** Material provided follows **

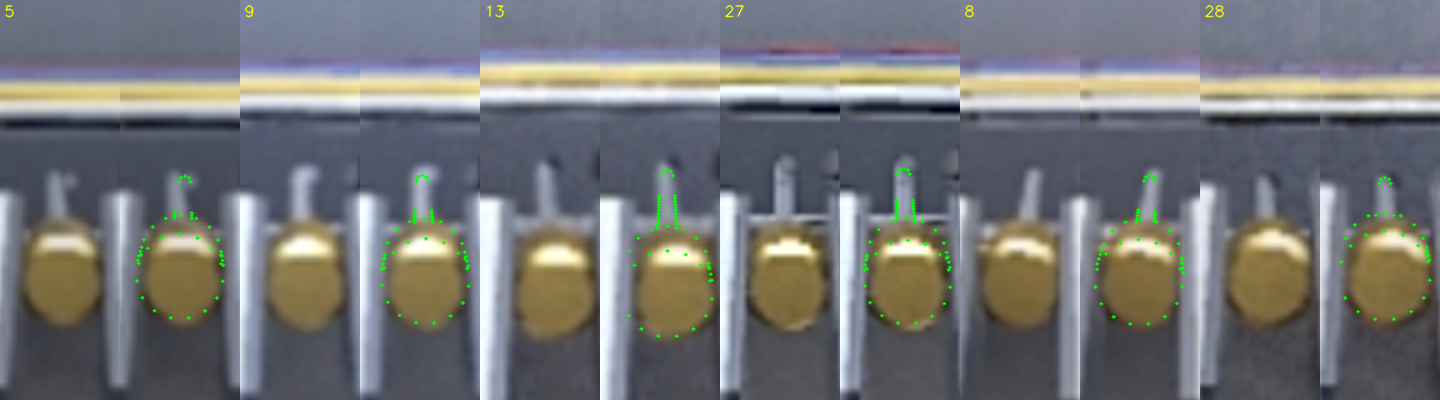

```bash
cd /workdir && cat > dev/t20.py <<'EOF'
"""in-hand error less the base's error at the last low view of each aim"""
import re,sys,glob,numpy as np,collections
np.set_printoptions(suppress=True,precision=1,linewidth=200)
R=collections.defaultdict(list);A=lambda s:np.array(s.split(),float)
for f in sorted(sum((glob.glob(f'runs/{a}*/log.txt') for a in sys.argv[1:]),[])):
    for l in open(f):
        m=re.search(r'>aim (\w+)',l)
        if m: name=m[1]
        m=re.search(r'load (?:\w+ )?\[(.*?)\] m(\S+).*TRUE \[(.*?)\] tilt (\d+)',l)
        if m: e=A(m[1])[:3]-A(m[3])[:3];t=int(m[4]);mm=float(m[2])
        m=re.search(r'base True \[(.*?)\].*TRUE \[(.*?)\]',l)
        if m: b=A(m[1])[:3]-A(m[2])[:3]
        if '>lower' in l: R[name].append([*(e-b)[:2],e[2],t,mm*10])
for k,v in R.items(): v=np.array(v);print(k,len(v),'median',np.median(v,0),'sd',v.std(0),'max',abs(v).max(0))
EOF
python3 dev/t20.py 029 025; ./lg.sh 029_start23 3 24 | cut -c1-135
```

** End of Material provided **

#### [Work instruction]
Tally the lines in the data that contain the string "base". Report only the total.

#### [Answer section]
2